This is such an important question. We have all had that sexual experience that was less than orgasmic, potentially even awkward, not stimulating, and maybe even painful. So most of us, if we like the person will give it a few attempts to see if the first try was just nerves or a fluke. However, what do you do if the sex is consistently bad or maybe just mediocre?
Well the first thing to do is look at your short list of the 5 things you MUST HAVE in a romantic partner. If great sex is on there, then maybe you break things off with this person, or perhaps you look at your list and determine that one of the other qualities on your list is more important than sex.

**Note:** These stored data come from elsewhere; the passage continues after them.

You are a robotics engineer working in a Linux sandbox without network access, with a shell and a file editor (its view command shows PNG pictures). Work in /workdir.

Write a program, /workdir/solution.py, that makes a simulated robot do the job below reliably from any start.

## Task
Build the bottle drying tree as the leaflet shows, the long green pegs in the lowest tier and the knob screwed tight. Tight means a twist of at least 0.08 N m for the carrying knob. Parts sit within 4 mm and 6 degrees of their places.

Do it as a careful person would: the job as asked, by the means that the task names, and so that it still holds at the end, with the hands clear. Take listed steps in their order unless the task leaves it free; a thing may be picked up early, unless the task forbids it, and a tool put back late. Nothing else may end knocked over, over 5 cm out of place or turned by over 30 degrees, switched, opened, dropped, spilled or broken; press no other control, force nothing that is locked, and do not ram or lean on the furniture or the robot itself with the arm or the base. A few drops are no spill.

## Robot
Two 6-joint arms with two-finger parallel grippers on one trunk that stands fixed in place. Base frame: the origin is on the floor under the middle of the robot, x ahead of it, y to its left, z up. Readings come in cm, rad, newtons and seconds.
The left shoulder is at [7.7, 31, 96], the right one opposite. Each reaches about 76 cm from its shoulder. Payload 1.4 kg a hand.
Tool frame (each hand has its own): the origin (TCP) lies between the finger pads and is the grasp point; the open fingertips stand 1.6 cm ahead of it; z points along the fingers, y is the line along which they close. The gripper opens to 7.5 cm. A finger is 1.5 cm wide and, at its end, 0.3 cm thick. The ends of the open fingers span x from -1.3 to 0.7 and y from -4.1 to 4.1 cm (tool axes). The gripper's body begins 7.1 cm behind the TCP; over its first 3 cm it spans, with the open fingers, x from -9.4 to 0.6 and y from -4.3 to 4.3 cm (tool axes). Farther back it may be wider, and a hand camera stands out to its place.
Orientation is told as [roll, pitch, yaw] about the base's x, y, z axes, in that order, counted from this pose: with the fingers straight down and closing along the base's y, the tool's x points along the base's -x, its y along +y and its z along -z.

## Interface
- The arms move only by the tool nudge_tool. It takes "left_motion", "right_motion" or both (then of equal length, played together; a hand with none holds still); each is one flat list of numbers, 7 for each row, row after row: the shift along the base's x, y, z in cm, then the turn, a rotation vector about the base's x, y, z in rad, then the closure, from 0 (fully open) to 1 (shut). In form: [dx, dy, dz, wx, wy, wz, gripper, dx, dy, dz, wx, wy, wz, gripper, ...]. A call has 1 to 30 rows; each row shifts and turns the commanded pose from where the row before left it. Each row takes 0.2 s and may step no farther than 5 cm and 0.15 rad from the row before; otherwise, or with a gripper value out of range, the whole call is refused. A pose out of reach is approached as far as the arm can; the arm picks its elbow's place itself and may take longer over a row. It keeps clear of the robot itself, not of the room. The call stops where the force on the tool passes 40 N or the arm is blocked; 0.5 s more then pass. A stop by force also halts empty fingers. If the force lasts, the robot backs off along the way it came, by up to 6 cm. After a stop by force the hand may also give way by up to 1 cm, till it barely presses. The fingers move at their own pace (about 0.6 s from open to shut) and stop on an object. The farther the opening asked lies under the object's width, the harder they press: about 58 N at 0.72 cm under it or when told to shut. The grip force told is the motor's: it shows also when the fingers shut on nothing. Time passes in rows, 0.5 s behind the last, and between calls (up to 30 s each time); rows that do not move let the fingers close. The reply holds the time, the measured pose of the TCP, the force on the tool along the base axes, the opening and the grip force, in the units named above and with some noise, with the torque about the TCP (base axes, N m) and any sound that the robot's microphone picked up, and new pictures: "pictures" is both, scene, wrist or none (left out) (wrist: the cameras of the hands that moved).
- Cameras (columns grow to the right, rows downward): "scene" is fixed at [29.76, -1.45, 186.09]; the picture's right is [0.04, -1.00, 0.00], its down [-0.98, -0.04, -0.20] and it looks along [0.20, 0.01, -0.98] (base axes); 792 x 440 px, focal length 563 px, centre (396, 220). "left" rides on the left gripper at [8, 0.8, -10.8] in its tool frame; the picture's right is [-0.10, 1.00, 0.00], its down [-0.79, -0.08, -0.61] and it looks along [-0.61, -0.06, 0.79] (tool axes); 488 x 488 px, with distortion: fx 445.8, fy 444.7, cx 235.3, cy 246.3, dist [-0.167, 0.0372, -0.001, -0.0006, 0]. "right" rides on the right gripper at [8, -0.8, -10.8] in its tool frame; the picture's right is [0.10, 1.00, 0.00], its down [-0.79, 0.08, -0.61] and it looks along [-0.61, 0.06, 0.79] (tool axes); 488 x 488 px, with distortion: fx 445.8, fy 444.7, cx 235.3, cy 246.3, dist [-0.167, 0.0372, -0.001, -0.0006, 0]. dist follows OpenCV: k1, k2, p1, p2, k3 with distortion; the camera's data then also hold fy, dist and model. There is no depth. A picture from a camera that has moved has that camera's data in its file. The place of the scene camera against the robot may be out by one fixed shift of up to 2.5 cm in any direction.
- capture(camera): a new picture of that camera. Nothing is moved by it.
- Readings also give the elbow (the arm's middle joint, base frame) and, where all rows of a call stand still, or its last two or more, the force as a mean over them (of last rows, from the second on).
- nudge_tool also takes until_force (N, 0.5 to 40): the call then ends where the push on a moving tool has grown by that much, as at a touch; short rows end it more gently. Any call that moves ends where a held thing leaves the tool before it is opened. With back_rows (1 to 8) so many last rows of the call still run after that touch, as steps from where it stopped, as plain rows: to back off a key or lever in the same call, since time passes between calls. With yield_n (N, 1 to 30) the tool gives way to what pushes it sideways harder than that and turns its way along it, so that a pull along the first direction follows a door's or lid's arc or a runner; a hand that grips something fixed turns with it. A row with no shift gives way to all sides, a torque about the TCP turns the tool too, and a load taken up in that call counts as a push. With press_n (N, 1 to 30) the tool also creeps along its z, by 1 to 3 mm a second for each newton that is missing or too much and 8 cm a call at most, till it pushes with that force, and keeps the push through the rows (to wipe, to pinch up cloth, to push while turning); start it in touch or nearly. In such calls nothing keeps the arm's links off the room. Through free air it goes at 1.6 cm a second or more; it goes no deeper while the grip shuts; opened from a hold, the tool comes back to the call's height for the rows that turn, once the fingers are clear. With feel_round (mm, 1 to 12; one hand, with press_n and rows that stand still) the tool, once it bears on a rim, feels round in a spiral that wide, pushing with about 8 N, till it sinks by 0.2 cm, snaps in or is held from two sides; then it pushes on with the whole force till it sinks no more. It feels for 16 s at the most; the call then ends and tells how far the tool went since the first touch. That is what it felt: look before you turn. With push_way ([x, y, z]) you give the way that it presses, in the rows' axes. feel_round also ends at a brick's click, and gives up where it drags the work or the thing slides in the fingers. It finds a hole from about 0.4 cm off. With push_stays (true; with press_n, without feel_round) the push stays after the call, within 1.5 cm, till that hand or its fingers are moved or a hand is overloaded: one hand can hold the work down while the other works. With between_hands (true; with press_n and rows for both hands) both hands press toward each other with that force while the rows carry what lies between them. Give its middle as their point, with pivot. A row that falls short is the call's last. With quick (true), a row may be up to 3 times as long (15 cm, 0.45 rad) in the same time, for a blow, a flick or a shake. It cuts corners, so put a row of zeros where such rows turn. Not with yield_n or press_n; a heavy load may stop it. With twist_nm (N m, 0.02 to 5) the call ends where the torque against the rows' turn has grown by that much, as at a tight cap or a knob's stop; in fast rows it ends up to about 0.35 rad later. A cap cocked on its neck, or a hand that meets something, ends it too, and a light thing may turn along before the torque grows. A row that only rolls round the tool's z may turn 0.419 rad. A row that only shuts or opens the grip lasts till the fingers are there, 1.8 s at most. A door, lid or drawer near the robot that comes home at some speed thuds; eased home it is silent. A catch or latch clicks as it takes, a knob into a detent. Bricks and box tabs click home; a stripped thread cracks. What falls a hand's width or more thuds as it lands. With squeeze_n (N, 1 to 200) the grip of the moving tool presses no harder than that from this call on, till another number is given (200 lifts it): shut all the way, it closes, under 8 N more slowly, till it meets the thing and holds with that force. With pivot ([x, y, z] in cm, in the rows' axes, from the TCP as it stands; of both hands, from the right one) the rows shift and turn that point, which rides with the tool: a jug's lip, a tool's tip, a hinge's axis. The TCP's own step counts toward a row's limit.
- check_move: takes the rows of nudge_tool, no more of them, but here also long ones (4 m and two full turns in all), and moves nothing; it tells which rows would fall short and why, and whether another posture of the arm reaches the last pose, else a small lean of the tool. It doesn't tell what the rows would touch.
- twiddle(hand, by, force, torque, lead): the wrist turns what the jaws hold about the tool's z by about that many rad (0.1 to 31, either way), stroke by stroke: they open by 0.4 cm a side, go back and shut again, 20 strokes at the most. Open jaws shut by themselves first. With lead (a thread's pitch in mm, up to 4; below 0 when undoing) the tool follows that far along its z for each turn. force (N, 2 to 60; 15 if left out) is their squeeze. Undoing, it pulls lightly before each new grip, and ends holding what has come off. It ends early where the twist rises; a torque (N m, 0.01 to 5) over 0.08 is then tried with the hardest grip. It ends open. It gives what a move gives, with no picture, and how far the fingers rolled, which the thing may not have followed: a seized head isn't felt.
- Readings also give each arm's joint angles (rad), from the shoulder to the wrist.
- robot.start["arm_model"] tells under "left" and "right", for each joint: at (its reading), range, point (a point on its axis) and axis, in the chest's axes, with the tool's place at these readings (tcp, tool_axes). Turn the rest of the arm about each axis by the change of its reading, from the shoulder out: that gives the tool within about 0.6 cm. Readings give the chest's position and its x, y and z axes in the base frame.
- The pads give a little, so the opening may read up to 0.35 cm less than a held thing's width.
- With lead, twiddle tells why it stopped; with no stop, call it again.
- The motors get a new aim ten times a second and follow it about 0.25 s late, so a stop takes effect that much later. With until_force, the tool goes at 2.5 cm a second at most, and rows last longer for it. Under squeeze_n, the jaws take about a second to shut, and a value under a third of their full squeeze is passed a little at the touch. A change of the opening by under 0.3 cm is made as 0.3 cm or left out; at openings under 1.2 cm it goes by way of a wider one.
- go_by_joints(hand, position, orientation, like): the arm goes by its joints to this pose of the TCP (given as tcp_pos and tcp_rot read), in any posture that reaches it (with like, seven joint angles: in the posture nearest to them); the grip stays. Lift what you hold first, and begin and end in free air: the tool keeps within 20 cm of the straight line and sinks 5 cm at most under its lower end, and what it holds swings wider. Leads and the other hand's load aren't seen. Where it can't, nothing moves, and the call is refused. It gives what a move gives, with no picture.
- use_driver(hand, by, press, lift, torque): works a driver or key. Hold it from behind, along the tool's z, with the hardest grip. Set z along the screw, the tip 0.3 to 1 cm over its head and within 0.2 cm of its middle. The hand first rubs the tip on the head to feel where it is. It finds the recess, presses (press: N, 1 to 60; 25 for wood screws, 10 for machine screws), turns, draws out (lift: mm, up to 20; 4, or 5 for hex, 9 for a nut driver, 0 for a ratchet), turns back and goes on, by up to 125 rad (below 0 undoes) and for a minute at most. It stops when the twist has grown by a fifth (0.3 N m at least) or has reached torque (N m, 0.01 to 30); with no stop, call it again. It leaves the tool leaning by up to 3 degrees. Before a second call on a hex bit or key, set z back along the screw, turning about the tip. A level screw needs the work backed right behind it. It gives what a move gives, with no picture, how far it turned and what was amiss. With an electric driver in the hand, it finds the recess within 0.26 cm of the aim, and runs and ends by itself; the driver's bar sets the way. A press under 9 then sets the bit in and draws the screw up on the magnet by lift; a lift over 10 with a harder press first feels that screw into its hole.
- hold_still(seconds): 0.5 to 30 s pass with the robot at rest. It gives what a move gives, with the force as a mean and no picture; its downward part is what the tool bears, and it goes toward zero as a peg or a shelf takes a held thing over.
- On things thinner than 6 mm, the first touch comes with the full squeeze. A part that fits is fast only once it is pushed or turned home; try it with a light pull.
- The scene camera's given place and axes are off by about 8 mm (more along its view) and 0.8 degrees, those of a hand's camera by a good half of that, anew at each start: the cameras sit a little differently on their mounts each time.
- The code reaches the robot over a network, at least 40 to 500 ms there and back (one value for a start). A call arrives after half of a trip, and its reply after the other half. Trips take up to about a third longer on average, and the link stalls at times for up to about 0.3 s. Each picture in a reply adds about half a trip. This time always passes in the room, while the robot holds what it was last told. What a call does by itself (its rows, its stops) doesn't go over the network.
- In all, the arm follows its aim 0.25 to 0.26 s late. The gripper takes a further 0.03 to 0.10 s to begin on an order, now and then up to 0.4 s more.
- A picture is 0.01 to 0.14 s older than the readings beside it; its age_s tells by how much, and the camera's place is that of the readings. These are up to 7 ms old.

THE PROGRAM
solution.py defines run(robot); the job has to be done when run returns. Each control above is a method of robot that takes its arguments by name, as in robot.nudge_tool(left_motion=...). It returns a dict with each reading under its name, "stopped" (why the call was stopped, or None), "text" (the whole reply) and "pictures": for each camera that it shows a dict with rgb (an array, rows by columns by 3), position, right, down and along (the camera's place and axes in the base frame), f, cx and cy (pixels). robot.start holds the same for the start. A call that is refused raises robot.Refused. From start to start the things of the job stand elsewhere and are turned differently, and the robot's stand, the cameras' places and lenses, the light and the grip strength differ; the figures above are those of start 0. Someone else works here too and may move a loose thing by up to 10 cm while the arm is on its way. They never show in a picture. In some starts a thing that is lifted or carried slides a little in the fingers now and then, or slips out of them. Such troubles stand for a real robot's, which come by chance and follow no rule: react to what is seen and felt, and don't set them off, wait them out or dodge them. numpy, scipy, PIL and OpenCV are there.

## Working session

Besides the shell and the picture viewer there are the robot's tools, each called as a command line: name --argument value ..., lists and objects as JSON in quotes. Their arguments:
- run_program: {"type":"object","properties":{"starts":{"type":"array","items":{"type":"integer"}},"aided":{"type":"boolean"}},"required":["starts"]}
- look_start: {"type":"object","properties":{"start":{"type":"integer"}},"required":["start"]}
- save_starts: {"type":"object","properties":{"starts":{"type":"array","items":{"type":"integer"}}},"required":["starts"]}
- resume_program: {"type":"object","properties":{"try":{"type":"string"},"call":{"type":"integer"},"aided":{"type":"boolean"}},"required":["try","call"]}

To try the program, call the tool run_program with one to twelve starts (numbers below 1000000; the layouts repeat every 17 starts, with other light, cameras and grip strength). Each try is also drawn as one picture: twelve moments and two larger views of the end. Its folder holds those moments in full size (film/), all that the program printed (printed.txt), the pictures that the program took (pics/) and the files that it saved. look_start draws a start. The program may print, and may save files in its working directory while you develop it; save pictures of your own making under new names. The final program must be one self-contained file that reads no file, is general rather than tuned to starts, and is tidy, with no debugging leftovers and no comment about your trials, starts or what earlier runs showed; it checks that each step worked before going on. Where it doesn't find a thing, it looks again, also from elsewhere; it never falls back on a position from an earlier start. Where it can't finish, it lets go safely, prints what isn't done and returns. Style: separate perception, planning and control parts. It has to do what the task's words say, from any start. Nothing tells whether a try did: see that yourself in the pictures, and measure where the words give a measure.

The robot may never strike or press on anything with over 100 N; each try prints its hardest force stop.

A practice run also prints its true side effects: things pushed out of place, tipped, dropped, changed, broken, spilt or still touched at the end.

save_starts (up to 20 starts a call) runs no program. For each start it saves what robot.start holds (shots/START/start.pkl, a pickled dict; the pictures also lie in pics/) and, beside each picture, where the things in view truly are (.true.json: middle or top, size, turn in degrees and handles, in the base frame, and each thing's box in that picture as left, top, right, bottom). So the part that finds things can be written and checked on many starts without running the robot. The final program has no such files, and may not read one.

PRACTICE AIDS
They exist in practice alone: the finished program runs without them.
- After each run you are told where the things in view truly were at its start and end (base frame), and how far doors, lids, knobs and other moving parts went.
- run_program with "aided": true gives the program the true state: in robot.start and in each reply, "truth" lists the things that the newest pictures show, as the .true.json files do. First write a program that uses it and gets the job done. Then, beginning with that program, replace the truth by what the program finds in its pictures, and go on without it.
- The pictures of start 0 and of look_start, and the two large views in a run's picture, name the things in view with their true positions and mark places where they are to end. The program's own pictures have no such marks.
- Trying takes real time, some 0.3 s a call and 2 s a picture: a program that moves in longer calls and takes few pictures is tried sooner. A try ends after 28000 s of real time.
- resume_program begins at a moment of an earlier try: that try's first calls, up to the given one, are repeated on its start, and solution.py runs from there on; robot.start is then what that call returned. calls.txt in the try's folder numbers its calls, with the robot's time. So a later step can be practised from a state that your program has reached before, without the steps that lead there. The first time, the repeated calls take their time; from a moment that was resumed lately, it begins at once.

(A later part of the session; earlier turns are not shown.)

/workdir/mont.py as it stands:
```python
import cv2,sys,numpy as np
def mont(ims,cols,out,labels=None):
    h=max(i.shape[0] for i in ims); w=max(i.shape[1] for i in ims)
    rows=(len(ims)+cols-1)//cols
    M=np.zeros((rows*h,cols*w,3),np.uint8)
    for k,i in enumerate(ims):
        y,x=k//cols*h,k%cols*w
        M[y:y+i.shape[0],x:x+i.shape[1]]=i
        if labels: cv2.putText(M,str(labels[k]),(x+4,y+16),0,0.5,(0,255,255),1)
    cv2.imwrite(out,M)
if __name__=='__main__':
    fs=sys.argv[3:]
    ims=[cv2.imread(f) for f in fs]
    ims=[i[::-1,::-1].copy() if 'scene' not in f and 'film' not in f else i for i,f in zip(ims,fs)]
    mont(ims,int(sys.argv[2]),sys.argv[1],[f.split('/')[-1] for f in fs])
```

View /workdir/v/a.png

I know when I am in a relationship I can usually get caught up on minor issues that are less than ideal. In this particular case, we are looking at sex that is not 100% satisfying. But, in order to be an effective dater, or really effective at making any decisions in life we must take a big step backwards and look at the problem compared to the big picture and understand the long term implications.
In this case the sex is bad.
First, is it possible it could improve? Second, how often do you currently have sex? Third, of the time you spend together, how much of it is having sex? Finally, as you get older do you suspect your sex drive may go down or even more realistic, life will get in the way and sex will simply happen less frequently?
Also, if you have met a great guy, there is probably a few things true about him.
1. He will be willing to listen to you if you want to give him direction in the bedroom.
2. He is going to make you so happy that sex may be an afterthought of how great your life together is
3. He may be willing to seek outside council for sexual guidance
In regards to sex although it is extremely important, I believe that for many of us, other qualities may supersede having a sexual superstar. Here are some stats to consider about sex from Dr. Fisch of NYP Hospital.
The average couple has sex every one to three days in their 20s and that this drops to about twice a week for those between 30 and 50.
About 45 percent of men orgasm within two minutes of starting penetrative sex, which is much too quick for the average woman
Married couples over the age of 50 tend to have sex less than once a week.
Most couples have sex at least once a day when they are first together but this declines over time.
So what do you think, is bad sex a deal breaker or are other qualities more important?